Word from FarmWife is that this has been a tremendous trip full of friendship new and old. She can't wait to tell me all about it, she says. I'll tell you a bit about it too, I expect.

Ears,
FenBar

Air travel vignettes

http://www.alaskaframedphotography.com/
On a plane bound from San José to Seattle—a Disney-themed plane, with strains of "hi ho, hi ho, it's off to work we go" piping faintly through the speakers—a man and woman sit across the aisle in yellow medical masks. The masks look comfortable, as far as masks go, and are quite a bit more elaborate than the "cover if you're coughing" masks issued in every doctor's office. They pull travel-sized Purell bottles from their bags and then the man pulls out a road-weary package of Oreo cookies. From my vantage point, and without staring, I have trouble determining if the cookie pack is empty or just nearly so. They sit, masked, without eating. They keep their Purell close at hand, but never sanitize a thing.

Beside me, an outdoorsy young couple plays cribbage. The two women look to be about 20. They feed each other pretzel chips by hand, and wear what appear to be matching engagement rings. I have never before seen someone play cribbage, and have to ask what game it is. They are coming from a wedding.

The flight lasts three hours.

In Seattle, I enjoy a salad and juice during a two-hour layover.  I walk back to my gate on the heels of a certified genuine rodeo cowboy, complete with boots, hat, sponsor-embroidered shirt, and Canadian National Rodeo Champion jacket. In his hand he holds some tangled assortment of cotton and leather—hard to identify from my angle, but possibly a halter and leadrope. He clanks and clatters as he walks, and when he's passed I think to wonder if he got his spurs past security.

I am looking forward to getting home.


Friday, April 27, 2012

Santa Cruz

The bull shed at Wilder Ranch State Park.

Visiting coastal California fills me with pangs of nostalgic longing. I love these landscapes and their flora, as I think I've shared before: the grasslands, the live oaks, the eucalyptus, the undulating hills.
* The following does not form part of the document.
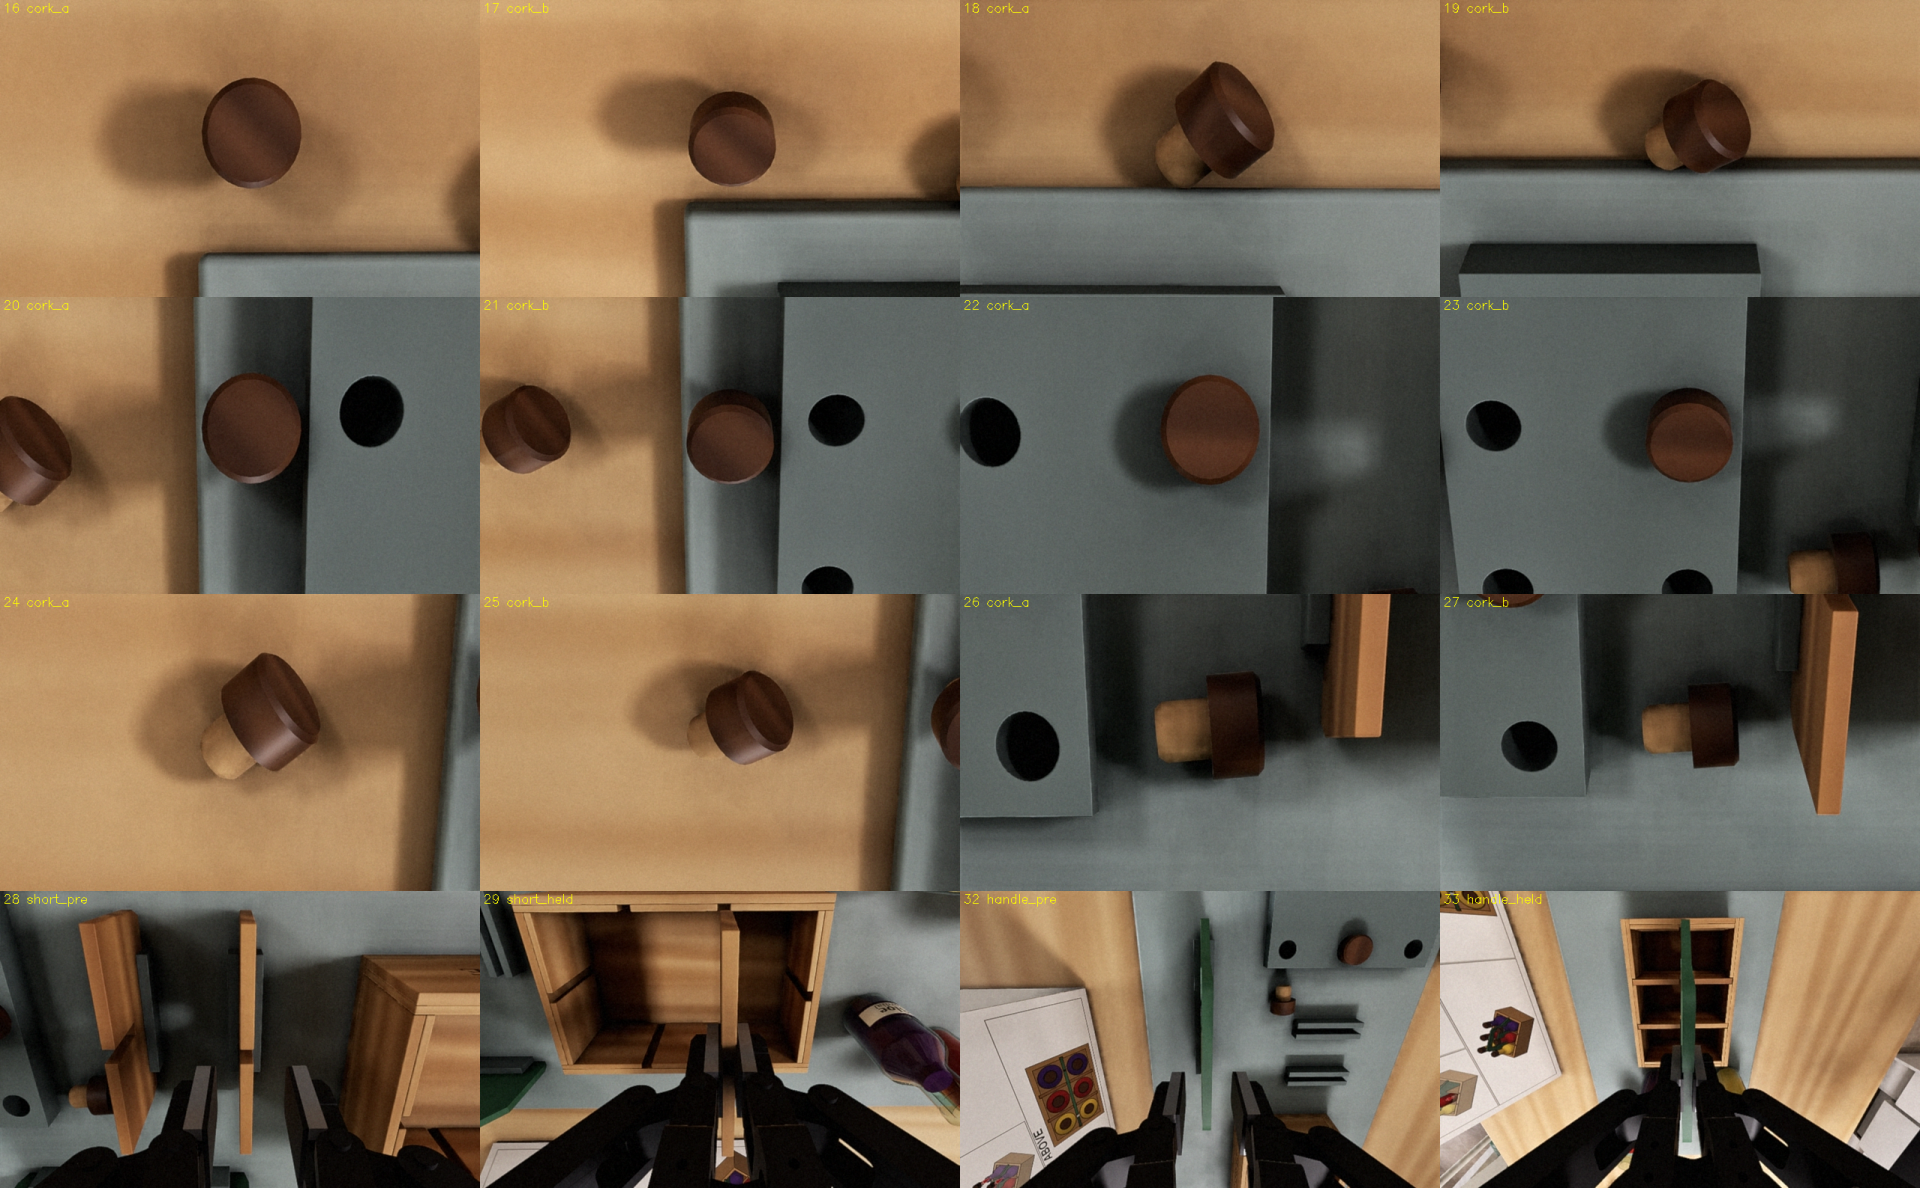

Yesterday, a morning spent at the historic Cowell Lime Works and an afternoon at Wilder Ranch State Park nearly moved me to tears: the beauty, the peace, the perfection of it all! I am so very happy that those two beautiful historic ranches are being preserved, restored, and shared with the public. I really was a bit verklempt for a moment.

Luckily, I found three ticks on my pants later in the afternoon. I do love this region, but the nasty buggers helped me remember that I love home, too. It's a different kind of perfect.


Dowsing for horses

FarmWife is a bit of a horse diviner . . . wherever she goes, there they are. Here are a pair of draft horses, upon whom she stumbled during yesterday's tour of historic timber frames in the Santa Cruz area. They were rather bored with her, I think, but not so her with them.




Thursday, April 26, 2012

FarmWife

When FArmwife was 
Since FarmWife is away at a conference, I figured we could talk about her a bit. She's a half a bubble off plumb, you know.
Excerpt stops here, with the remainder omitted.